Saturday, May 14, 2011

Trade On the Right Trade-In Payments

How much should you offer for the customer’s trade-in when the customer is purchasing a new product? Researchers at University of Toronto and University of Minnesota point out that the amount you propose for the trade-in influences whether the shopper makes the purchase from you.
     One challenge is that when selling durable products—such as computers, skis, golf clubs, or cars—you’re aiming to convince a consumer to buy a replacement for an item that still has useful life in it. You want to set a trade-in payment that is not higher than necessary, but you want to acknowledge the residual value.
     A related challenge is the “endowment effect.” People set a higher value on objects they own than on equivalent objects they do not. Among other consumer behaviors, it explains why people hesitate tossing foods with an expiration date from last week and why people resist selling used items at a price others would find attractive. In general, people place somewhat more importance on the relative amount of the trade-in credit than on the relative amount of the replacement item price.
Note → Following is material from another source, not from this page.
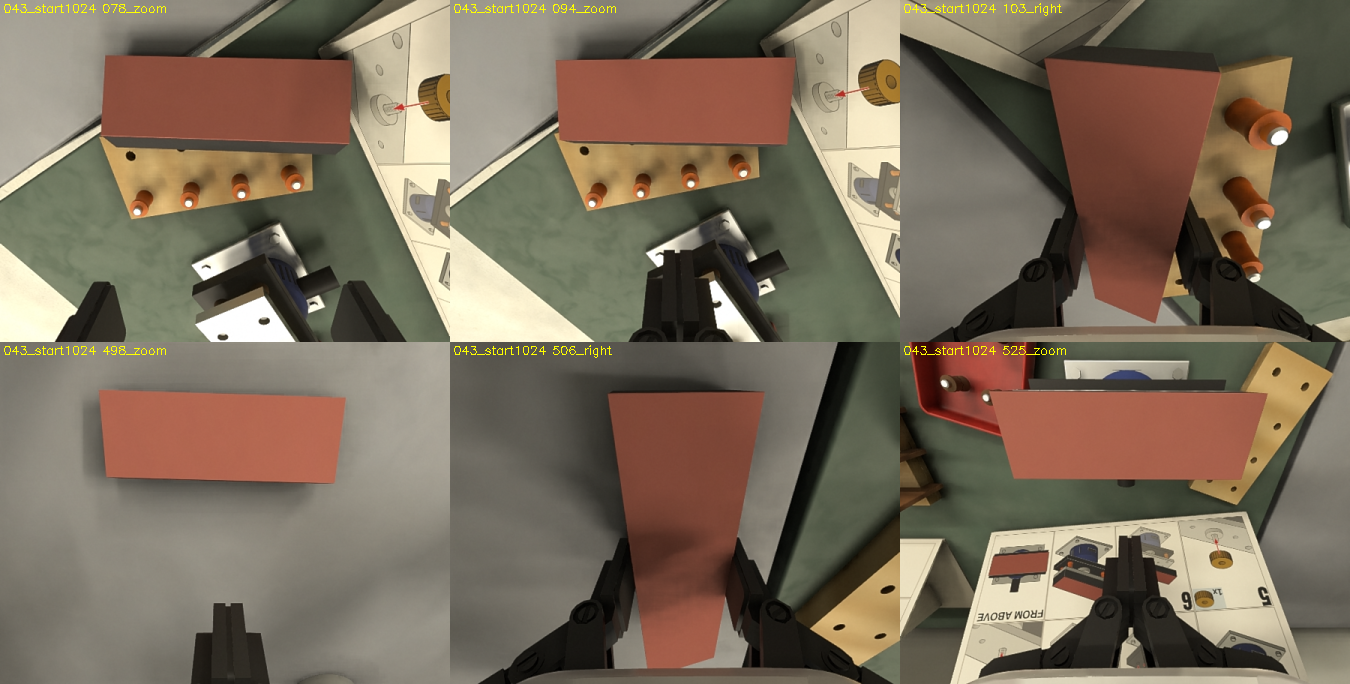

     A third challenge is that you might be dealing with more than one moving part. In automobile dealerships, the retailer can set an amount both for the sale of the new item and the credit for the used item. In other settings, the merchant might offer a discount on the new item price in order to lower the out-of-pocket cost for the purchaser.
     After testing how all these work together in sample situations, the Toronto/Minnesota researchers recommend:
  • For items where the new item’s cost is many times the fair market value of the trade-in, charge a relatively lower price for the new model and offer a relatively low price for the trade-in. Automobile sales would be an example because the fair market value of a car generally decreases rapidly as each model year passes.
  • For items where depreciation is slower—such as with jewelry—pay amply for the trade-in contingent on the shopper paying a relatively higher price for the replacement item.
     Another University of Toronto study finds that there more to it than the nature of the product: Who the shopper is with at the time of negotiation counts. For example, if the shopper has their mate or children with them, the endowment effect is stronger. They’ll hold out for a higher trade-in price.